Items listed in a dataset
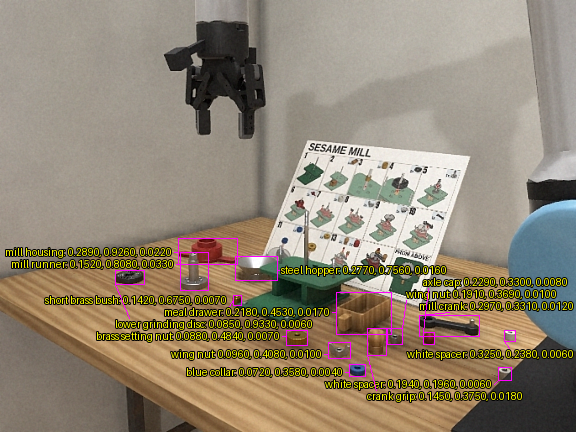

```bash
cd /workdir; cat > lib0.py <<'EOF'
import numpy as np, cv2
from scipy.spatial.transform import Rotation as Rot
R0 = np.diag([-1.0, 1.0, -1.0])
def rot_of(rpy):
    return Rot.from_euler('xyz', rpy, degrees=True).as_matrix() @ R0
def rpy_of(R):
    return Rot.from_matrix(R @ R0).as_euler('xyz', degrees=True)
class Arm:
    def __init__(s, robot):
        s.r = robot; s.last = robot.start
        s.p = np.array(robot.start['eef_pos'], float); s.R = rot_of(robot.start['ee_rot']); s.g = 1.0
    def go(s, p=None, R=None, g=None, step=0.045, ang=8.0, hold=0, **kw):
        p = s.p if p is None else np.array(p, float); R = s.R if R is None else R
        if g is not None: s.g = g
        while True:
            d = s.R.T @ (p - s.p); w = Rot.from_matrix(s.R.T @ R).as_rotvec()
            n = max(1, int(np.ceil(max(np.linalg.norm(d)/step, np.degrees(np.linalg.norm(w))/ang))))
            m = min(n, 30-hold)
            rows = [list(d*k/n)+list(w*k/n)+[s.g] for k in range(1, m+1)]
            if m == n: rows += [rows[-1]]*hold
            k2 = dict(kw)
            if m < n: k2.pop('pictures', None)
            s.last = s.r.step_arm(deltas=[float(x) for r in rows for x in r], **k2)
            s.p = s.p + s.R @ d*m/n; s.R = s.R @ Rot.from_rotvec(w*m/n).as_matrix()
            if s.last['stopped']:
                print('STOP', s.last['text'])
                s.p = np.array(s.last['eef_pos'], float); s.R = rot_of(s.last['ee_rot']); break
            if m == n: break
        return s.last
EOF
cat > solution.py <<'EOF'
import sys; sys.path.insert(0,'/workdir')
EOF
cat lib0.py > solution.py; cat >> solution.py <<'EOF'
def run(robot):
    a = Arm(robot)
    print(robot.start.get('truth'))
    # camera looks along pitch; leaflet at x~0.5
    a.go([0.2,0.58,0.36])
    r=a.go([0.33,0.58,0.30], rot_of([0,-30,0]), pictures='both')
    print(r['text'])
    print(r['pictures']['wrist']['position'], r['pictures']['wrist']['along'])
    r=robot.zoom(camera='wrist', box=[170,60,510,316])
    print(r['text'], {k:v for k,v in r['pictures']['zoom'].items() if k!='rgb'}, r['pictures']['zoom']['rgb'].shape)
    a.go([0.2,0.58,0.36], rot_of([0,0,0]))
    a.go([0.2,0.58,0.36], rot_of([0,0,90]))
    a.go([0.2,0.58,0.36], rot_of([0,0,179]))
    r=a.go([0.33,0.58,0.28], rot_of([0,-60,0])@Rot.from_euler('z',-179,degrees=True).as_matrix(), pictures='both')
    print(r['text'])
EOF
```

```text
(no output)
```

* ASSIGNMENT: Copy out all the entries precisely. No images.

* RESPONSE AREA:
```bash
cd /workdir; cat > lib0.py <<'EOF'
import numpy as np, cv2
from scipy.spatial.transform import Rotation as Rot
R0 = np.diag([-1.0, 1.0, -1.0])
def rot_of(rpy):
    return Rot.from_euler('xyz', rpy, degrees=True).as_matrix() @ R0
def rpy_of(R):
    return Rot.from_matrix(R @ R0).as_euler('xyz', degrees=True)
class Arm:
    def __init__(s, robot):
        s.r = robot; s.last = robot.start
        s.p = np.array(robot.start['eef_pos'], float); s.R = rot_of(robot.start['ee_rot']); s.g = 1.0
    def go(s, p=None, R=None, g=None, step=0.045, ang=8.0, hold=0, **kw):
        p = s.p if p is None else np.array(p, float); R = s.R if R is None else R
        if g is not None: s.g = g
        while True:
            d = s.R.T @ (p - s.p); w = Rot.from_matrix(s.R.T @ R).as_rotvec()
            n = max(1, int(np.ceil(max(np.linalg.norm(d)/step, np.degrees(np.linalg.norm(w))/ang))))
            m = min(n, 30-hold)
            rows = [list(d*k/n)+list(w*k/n)+[s.g] for k in range(1, m+1)]
            if m == n: rows += [rows[-1]]*hold
            k2 = dict(kw)
            if m < n: k2.pop('pictures', None)
            s.last = s.r.step_arm(deltas=[float(x) for r in rows for x in r], **k2)
            s.p = s.p + s.R @ d*m/n; s.R = s.R @ Rot.from_rotvec(w*m/n).as_matrix()
            if s.last['stopped']:
                print('STOP', s.last['text'])
                s.p = np.array(s.last['eef_pos'], float); s.R = rot_of(s.last['ee_rot']); break
            if m == n: break
        return s.last
EOF
cat > solution.py <<'EOF'
import sys; sys.path.insert(0,'/workdir')
EOF
cat lib0.py > solution.py; cat >> solution.py <<'EOF'
def run(robot):
    a = Arm(robot)
    print(robot.start.get('truth'))
    # camera looks along pitch; leaflet at x~0.5
    a.go([0.2,0.58,0.36])
    r=a.go([0.33,0.58,0.30], rot_of([0,-30,0]), pictures='both')
    print(r['text'])
    print(r['pictures']['wrist']['position'], r['pictures']['wrist']['along'])
    r=robot.zoom(camera='wrist', box=[170,60,510,316])
    print(r['text'], {k:v for k,v in r['pictures']['zoom'].items() if k!='rgb'}, r['pictures']['zoom']['rgb'].shape)
    a.go([0.2,0.58,0.36], rot_of([0,0,0]))
    a.go([0.2,0.58,0.36], rot_of([0,0,90]))
    a.go([0.2,0.58,0.36], rot_of([0,0,179]))
    r=a.go([0.33,0.58,0.28], rot_of([0,-60,0])@Rot.from_euler('z',-179,degrees=True).as_matrix(), pictures='both')
    print(r['text'])
EOF
```

```text
(no output)
```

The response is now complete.